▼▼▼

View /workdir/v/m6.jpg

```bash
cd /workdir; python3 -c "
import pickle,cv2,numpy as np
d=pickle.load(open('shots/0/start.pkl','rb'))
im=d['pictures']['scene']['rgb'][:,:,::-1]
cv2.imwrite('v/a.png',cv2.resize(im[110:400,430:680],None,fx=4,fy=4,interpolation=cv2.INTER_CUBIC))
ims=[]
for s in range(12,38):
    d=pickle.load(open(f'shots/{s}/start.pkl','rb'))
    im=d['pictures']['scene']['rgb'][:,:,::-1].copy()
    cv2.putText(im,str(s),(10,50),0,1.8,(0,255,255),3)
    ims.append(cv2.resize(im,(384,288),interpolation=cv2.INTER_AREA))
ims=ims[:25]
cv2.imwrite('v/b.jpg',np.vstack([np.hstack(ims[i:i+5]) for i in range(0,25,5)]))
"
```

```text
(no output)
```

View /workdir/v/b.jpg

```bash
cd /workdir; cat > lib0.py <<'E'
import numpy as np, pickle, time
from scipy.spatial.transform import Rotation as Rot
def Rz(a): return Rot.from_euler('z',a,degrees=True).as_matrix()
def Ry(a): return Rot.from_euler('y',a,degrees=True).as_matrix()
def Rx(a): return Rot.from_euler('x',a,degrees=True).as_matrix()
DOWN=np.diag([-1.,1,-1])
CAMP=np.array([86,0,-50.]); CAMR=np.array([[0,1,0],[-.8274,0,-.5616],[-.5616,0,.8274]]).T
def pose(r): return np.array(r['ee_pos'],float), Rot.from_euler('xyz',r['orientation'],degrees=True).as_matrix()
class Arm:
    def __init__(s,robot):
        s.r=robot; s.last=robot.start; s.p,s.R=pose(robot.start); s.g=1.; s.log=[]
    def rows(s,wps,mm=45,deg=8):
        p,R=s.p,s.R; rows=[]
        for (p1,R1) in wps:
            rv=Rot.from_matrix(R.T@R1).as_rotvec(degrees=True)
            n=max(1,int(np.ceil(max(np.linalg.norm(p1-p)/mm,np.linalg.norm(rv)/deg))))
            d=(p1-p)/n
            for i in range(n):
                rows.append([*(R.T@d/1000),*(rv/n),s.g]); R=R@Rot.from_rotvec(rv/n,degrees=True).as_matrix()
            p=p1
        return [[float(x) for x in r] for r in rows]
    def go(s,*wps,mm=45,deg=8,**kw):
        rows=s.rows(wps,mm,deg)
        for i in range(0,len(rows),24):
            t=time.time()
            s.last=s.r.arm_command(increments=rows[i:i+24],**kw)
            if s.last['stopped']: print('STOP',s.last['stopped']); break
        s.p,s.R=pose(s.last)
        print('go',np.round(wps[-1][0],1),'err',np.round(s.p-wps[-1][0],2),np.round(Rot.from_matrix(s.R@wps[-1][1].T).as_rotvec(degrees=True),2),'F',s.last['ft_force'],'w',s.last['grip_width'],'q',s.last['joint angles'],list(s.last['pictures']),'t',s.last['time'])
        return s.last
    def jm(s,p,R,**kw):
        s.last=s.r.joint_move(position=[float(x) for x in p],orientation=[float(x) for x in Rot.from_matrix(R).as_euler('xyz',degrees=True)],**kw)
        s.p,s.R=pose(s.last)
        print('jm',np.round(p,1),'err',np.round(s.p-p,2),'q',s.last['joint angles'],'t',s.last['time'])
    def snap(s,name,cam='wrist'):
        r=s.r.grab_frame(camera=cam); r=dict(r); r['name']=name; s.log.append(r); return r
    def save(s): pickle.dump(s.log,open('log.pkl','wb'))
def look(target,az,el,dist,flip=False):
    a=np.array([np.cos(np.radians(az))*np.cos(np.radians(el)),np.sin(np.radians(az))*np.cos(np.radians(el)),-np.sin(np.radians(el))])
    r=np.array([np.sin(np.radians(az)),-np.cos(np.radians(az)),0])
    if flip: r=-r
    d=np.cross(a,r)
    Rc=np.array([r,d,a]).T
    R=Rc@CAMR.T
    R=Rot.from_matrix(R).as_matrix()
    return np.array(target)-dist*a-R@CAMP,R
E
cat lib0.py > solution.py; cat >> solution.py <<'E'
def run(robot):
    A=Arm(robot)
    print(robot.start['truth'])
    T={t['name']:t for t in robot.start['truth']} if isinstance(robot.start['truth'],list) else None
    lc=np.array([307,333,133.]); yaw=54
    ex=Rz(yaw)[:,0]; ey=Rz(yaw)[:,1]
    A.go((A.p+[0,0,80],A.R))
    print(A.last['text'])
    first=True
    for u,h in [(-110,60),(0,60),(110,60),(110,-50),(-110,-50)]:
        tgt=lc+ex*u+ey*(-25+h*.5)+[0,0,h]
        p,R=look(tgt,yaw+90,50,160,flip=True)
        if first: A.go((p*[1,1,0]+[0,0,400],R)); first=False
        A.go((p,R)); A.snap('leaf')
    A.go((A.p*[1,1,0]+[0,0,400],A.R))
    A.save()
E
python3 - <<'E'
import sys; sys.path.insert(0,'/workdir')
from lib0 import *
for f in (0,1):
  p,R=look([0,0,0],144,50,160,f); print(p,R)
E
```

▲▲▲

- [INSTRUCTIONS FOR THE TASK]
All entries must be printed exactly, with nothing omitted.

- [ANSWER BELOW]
View /workdir/v/m6.jpg

```bash
cd /workdir; python3 -c "
import pickle,cv2,numpy as np
d=pickle.load(open('shots/0/start.pkl','rb'))
im=d['pictures']['scene']['rgb'][:,:,::-1]
cv2.imwrite('v/a.png',cv2.resize(im[110:400,430:680],None,fx=4,fy=4,interpolation=cv2.INTER_CUBIC))
ims=[]
for s in range(12,38):
    d=pickle.load(open(f'shots/{s}/start.pkl','rb'))
    im=d['pictures']['scene']['rgb'][:,:,::-1].copy()
    cv2.putText(im,str(s),(10,50),0,1.8,(0,255,255),3)
    ims.append(cv2.resize(im,(384,288),interpolation=cv2.INTER_AREA))
ims=ims[:25]
cv2.imwrite('v/b.jpg',np.vstack([np.hstack(ims[i:i+5]) for i in range(0,25,5)]))
"
```

```text
(no output)
```

View /workdir/v/b.jpg

```bash
cd /workdir; cat > lib0.py <<'E'
import numpy as np, pickle, time
from scipy.spatial.transform import Rotation as Rot
def Rz(a): return Rot.from_euler('z',a,degrees=True).as_matrix()
def Ry(a): return Rot.from_euler('y',a,degrees=True).as_matrix()
def Rx(a): return Rot.from_euler('x',a,degrees=True).as_matrix()
DOWN=np.diag([-1.,1,-1])
CAMP=np.array([86,0,-50.]); CAMR=np.array([[0,1,0],[-.8274,0,-.5616],[-.5616,0,.8274]]).T
def pose(r): return np.array(r['ee_pos'],float), Rot.from_euler('xyz',r['orientation'],degrees=True).as_matrix()
class Arm:
    def __init__(s,robot):
        s.r=robot; s.last=robot.start; s.p,s.R=pose(robot.start); s.g=1.; s.log=[]
    def rows(s,wps,mm=45,deg=8):
        p,R=s.p,s.R; rows=[]
        for (p1,R1) in wps:
            rv=Rot.from_matrix(R.T@R1).as_rotvec(degrees=True)
            n=max(1,int(np.ceil(max(np.linalg.norm(p1-p)/mm,np.linalg.norm(rv)/deg))))
            d=(p1-p)/n
            for i in range(n):
                rows.append([*(R.T@d/1000),*(rv/n),s.g]); R=R@Rot.from_rotvec(rv/n,degrees=True).as_matrix()
            p=p1
        return [[float(x) for x in r] for r in rows]
    def go(s,*wps,mm=45,deg=8,**kw):
        rows=s.rows(wps,mm,deg)
        for i in range(0,len(rows),24):
            t=time.time()
            s.last=s.r.arm_command(increments=rows[i:i+24],**kw)
            if s.last['stopped']: print('STOP',s.last['stopped']); break
        s.p,s.R=pose(s.last)
        print('go',np.round(wps[-1][0],1),'err',np.round(s.p-wps[-1][0],2),np.round(Rot.from_matrix(s.R@wps[-1][1].T).as_rotvec(degrees=True),2),'F',s.last['ft_force'],'w',s.last['grip_width'],'q',s.last['joint angles'],list(s.last['pictures']),'t',s.last['time'])
        return s.last
    def jm(s,p,R,**kw):
        s.last=s.r.joint_move(position=[float(x) for x in p],orientation=[float(x) for x in Rot.from_matrix(R).as_euler('xyz',degrees=True)],**kw)
        s.p,s.R=pose(s.last)
        print('jm',np.round(p,1),'err',np.round(s.p-p,2),'q',s.last['joint angles'],'t',s.last['time'])
    def snap(s,name,cam='wrist'):
        r=s.r.grab_frame(camera=cam); r=dict(r); r['name']=name; s.log.append(r); return r
    def save(s): pickle.dump(s.log,open('log.pkl','wb'))
def look(target,az,el,dist,flip=False):
    a=np.array([np.cos(np.radians(az))*np.cos(np.radians(el)),np.sin(np.radians(az))*np.cos(np.radians(el)),-np.sin(np.radians(el))])
    r=np.array([np.sin(np.radians(az)),-np.cos(np.radians(az)),0])
    if flip: r=-r
    d=np.cross(a,r)
    Rc=np.array([r,d,a]).T
    R=Rc@CAMR.T
    R=Rot.from_matrix(R).as_matrix()
    return np.array(target)-dist*a-R@CAMP,R
E
cat lib0.py > solution.py; cat >> solution.py <<'E'
def run(robot):
    A=Arm(robot)
    print(robot.start['truth'])
    T={t['name']:t for t in robot.start['truth']} if isinstance(robot.start['truth'],list) else None
    lc=np.array([307,333,133.]); yaw=54
    ex=Rz(yaw)[:,0]; ey=Rz(yaw)[:,1]
    A.go((A.p+[0,0,80],A.R))
    print(A.last['text'])
    first=True
    for u,h in [(-110,60),(0,60),(110,60),(110,-50),(-110,-50)]:
        tgt=lc+ex*u+ey*(-25+h*.5)+[0,0,h]
        p,R=look(tgt,yaw+90,50,160,flip=True)
        if first: A.go((p*[1,1,0]+[0,0,400],R)); first=False
        A.go((p,R)); A.snap('leaf')
    A.go((A.p*[1,1,0]+[0,0,400],A.R))
    A.save()
E
python3 - <<'E'
import sys; sys.path.insert(0,'/workdir')
from lib0 import *
for f in (0,1):
  p,R=look([0,0,0],144,50,160,f); print(p,R)
E
```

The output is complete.